The hijab is an Islamic practice adopted by many women in Muslim countries. However, some Muslim women choose not to wear the veil.

This incident drew condemnation across the country, with parents launching the Arabic hashtag #forcing_girls_to_wear_the_hijab, revealing similar practices in many schools across Egypt. Some families have not opposed such practice out of fear that their children would be kicked out of school.

Hanan Noureddine, a Muslim housewife, told Al-Monitor that her two daughters, aged eight and 10, were forced to veil at the two schools they attend. “We got angry at first, but then we decided to let them wear the veil in order to avoid troubles with the school and bullying from the teachers.”

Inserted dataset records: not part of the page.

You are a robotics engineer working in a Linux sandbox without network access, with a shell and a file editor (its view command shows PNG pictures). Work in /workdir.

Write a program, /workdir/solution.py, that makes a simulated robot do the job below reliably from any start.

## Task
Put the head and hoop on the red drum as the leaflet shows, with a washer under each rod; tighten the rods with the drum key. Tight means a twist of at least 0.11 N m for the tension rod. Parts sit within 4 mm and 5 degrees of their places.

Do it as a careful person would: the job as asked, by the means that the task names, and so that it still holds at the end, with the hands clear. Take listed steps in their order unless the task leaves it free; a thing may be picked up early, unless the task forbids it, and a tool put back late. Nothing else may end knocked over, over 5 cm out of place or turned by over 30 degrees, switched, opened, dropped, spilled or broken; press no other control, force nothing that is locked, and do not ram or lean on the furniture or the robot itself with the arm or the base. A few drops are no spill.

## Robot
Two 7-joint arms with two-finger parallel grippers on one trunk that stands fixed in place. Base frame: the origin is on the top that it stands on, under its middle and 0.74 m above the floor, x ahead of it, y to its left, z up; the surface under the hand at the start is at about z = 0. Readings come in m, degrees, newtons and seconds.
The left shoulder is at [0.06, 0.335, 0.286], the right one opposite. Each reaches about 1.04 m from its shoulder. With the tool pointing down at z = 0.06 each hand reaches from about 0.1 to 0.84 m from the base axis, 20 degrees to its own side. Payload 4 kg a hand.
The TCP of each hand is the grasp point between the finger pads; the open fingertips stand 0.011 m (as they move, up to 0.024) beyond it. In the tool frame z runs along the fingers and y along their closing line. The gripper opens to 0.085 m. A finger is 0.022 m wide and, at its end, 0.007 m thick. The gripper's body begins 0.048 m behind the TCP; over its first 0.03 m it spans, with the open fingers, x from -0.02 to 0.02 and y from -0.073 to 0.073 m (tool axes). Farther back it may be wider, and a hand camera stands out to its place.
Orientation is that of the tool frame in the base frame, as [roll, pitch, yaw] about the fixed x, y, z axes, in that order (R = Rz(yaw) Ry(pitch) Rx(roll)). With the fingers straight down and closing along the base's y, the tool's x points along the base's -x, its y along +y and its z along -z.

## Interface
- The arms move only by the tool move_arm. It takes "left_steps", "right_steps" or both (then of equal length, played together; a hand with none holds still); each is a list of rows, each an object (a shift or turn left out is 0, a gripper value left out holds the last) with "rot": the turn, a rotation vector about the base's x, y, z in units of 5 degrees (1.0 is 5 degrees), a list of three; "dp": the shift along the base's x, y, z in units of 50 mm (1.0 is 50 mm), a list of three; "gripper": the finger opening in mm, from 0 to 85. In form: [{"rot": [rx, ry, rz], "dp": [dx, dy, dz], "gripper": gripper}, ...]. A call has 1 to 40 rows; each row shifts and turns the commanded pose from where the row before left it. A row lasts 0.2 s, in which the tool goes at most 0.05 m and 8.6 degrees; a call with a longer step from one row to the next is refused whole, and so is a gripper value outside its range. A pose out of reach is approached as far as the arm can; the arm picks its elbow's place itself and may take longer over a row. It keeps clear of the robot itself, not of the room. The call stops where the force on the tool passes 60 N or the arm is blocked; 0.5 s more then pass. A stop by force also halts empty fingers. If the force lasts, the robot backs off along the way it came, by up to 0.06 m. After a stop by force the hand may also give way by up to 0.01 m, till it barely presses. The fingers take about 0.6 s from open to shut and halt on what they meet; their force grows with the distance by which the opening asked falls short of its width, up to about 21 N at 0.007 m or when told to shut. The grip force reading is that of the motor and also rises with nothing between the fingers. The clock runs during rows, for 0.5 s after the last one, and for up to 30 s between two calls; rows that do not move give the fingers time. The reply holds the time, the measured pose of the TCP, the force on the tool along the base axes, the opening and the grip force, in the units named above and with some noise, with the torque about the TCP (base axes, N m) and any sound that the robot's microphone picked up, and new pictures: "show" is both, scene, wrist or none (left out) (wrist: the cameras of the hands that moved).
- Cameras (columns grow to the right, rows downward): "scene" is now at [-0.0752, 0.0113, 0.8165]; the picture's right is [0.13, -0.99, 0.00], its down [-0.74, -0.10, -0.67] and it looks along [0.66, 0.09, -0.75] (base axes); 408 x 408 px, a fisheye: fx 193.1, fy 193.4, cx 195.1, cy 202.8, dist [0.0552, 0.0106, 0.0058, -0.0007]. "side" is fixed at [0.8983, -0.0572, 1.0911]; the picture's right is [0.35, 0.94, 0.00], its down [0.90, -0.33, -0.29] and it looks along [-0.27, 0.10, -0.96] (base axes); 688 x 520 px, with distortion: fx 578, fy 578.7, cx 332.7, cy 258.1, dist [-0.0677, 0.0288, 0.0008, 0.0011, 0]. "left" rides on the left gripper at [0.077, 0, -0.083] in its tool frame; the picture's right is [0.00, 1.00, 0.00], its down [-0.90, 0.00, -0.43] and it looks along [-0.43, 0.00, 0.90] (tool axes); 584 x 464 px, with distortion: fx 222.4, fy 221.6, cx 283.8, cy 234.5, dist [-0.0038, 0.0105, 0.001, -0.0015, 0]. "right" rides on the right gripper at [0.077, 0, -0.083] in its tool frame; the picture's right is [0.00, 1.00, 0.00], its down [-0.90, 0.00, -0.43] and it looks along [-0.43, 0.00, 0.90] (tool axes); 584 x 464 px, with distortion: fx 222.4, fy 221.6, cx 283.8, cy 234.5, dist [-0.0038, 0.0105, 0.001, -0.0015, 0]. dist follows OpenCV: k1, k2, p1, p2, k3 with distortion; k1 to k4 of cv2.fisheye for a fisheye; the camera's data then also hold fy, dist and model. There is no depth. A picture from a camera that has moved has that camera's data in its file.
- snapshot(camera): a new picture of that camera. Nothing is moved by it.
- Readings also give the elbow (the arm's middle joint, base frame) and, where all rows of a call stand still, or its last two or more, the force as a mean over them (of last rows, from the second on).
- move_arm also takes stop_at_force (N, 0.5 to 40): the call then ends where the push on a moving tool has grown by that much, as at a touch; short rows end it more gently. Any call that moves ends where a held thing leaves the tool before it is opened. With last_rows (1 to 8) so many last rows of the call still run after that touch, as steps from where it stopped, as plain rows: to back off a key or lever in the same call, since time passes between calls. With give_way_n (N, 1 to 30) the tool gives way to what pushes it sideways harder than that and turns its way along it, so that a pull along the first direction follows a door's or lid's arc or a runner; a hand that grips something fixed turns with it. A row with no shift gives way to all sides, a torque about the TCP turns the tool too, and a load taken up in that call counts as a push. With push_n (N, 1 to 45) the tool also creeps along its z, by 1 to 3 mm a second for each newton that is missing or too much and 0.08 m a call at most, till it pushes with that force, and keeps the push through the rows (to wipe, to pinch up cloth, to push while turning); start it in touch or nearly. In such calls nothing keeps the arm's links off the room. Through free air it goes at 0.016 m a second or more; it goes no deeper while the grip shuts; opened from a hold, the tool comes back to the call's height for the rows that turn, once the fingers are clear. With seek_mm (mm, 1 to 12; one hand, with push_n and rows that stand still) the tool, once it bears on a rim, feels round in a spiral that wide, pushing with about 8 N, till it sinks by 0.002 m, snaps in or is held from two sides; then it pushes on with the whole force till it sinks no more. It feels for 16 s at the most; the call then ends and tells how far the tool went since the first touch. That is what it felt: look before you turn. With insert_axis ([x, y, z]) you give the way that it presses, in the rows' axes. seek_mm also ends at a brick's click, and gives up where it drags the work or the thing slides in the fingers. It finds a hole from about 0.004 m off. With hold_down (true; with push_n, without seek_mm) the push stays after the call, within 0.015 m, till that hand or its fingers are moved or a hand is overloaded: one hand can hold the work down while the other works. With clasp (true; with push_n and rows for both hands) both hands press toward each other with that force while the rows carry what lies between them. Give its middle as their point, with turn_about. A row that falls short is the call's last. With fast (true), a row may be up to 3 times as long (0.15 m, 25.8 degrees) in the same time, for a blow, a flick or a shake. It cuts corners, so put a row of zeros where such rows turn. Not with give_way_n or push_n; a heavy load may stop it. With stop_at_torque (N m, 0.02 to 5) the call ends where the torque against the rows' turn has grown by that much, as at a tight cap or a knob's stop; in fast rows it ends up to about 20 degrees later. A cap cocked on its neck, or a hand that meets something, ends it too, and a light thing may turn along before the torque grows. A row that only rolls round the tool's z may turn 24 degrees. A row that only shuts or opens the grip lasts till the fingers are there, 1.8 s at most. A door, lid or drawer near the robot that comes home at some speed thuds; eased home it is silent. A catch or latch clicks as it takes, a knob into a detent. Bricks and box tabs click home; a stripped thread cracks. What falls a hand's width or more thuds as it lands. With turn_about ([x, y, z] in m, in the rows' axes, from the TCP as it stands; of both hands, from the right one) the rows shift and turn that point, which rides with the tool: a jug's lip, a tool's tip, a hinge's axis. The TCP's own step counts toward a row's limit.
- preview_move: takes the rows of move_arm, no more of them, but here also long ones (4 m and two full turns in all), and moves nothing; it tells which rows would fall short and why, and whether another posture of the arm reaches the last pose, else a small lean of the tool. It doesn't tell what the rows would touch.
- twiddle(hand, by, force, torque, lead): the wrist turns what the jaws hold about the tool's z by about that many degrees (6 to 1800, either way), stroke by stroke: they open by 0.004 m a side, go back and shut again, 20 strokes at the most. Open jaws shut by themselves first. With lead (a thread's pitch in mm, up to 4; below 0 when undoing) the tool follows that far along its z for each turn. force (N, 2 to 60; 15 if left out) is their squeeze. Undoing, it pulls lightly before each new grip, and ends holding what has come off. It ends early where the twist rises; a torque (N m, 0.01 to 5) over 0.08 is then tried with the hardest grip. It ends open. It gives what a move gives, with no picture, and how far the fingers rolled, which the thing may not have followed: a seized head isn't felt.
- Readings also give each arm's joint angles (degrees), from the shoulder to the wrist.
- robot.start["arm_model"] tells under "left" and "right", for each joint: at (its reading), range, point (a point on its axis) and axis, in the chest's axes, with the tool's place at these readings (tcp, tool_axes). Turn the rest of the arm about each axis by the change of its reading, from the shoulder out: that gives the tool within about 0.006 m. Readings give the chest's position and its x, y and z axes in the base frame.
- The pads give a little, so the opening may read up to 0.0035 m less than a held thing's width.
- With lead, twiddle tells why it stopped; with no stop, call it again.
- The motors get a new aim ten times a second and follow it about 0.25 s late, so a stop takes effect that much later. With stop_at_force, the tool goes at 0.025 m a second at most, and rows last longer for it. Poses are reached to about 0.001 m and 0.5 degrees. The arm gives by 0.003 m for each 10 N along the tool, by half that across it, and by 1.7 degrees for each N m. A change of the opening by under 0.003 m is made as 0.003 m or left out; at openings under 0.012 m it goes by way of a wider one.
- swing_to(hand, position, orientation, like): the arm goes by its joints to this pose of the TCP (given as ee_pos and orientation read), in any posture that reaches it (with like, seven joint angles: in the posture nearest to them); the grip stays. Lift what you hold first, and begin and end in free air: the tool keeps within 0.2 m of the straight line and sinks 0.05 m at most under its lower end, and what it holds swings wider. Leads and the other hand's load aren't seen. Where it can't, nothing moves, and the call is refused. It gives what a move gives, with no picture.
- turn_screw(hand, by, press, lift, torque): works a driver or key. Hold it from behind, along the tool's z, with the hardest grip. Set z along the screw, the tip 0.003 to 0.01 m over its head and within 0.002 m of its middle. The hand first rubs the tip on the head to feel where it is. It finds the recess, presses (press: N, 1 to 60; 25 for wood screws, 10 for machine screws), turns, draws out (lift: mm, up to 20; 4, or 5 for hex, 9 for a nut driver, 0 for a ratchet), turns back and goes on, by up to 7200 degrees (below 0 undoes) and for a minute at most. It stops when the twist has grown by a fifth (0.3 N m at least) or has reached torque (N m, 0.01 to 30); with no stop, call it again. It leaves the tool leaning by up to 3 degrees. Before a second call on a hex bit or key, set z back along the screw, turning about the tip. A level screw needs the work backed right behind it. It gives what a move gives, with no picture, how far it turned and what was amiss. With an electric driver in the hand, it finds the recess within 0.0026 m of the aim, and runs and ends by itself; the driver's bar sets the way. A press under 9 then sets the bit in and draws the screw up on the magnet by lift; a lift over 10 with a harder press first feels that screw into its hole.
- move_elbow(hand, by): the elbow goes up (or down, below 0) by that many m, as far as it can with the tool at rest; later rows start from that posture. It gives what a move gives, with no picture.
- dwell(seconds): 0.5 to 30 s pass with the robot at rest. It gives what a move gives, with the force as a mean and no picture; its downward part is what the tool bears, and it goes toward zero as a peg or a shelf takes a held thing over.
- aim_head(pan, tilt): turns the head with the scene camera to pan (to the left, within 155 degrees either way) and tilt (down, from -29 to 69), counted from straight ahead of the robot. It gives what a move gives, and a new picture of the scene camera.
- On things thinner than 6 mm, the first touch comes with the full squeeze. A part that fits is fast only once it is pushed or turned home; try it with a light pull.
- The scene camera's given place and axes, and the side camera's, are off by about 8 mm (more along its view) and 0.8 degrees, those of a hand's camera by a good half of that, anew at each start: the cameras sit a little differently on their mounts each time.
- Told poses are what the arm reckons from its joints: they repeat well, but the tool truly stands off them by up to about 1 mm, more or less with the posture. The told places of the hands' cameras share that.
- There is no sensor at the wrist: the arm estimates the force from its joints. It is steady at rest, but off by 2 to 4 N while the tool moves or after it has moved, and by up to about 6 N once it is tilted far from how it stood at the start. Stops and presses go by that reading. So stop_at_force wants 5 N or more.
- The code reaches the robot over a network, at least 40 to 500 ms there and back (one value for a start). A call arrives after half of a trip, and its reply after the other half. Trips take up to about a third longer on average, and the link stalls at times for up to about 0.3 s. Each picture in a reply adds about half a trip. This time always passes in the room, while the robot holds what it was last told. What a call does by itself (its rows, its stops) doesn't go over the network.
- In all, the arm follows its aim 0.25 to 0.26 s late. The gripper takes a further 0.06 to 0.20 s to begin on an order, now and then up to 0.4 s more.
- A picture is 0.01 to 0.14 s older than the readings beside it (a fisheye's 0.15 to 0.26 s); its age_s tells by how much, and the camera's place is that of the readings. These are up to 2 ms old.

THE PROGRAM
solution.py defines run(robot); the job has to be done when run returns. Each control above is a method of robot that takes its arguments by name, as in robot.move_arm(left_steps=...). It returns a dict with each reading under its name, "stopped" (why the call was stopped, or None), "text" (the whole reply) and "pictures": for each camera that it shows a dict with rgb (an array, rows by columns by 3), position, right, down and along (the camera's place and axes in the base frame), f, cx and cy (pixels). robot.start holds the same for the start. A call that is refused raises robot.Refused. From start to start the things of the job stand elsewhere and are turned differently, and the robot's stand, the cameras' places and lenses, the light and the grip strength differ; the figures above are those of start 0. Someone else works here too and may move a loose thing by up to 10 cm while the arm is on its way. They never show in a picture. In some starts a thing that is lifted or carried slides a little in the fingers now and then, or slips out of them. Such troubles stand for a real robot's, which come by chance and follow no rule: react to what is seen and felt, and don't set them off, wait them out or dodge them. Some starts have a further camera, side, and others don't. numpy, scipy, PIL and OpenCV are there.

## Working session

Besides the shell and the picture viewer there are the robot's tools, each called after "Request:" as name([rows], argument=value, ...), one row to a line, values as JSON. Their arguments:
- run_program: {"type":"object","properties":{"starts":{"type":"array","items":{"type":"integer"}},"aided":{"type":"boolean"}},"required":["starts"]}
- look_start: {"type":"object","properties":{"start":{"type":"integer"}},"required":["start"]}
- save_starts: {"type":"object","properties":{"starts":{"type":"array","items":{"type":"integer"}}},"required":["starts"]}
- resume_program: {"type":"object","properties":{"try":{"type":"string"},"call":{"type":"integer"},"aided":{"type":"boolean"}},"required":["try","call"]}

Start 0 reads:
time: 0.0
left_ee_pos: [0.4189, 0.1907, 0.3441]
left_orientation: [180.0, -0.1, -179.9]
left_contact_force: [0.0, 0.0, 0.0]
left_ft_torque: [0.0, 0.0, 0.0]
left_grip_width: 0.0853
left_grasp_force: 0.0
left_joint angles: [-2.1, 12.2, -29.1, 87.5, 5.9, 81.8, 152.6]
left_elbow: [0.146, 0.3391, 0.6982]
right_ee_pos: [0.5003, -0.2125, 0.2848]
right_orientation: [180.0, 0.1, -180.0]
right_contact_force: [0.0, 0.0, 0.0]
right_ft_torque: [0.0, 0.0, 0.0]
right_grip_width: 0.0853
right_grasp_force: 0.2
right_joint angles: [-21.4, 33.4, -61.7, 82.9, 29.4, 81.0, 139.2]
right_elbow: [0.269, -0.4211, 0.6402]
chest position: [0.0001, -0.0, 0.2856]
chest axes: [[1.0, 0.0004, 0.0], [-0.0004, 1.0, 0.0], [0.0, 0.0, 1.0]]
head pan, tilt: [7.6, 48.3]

On Oct. 21, the National Council for Women filed a complaint to Minister of Education Tarek Shawki. The complaint included a plea from a mother whose daughter, along with other students, was threatened by her teachers and forced to wear the hijab under the pretext that it is part of the school’s uniform. 

Kamal Mughith, an expert on educational affairs at the National Center for Educational Research and Development‎, condemned the attempts to force girls to wear the hijab at school, saying such practices deviate the attention from the school’s main role of providing education. 

Speaking to Al-Monitor, Mughith stressed “the need that the education minister goes public on whether or not he supports such practices. The hijab should be a personal matter that girls themselves need to decide on, not an obligation under the pretext of a school uniform.” 

Meanwhile, the New Woman Foundation circulated Oct. 21 a petition against forcing schoolgirls to wear the hijab, which dozens of institutions and public figures signed. The petition stressed the state’s obligations under the constitution to guarantee the rights of women and children to citizenship without any discrimination on the basis of gender or religion.

Shawki condemned the campaign and said that he is against forcing students to wear the hijab at school. He referred to this case as "an isolated incident" that people overreacted to. He said in a TV statement Oct. 22 that such campaigns are “similar to what the malicious channels and Egypt’s enemies do."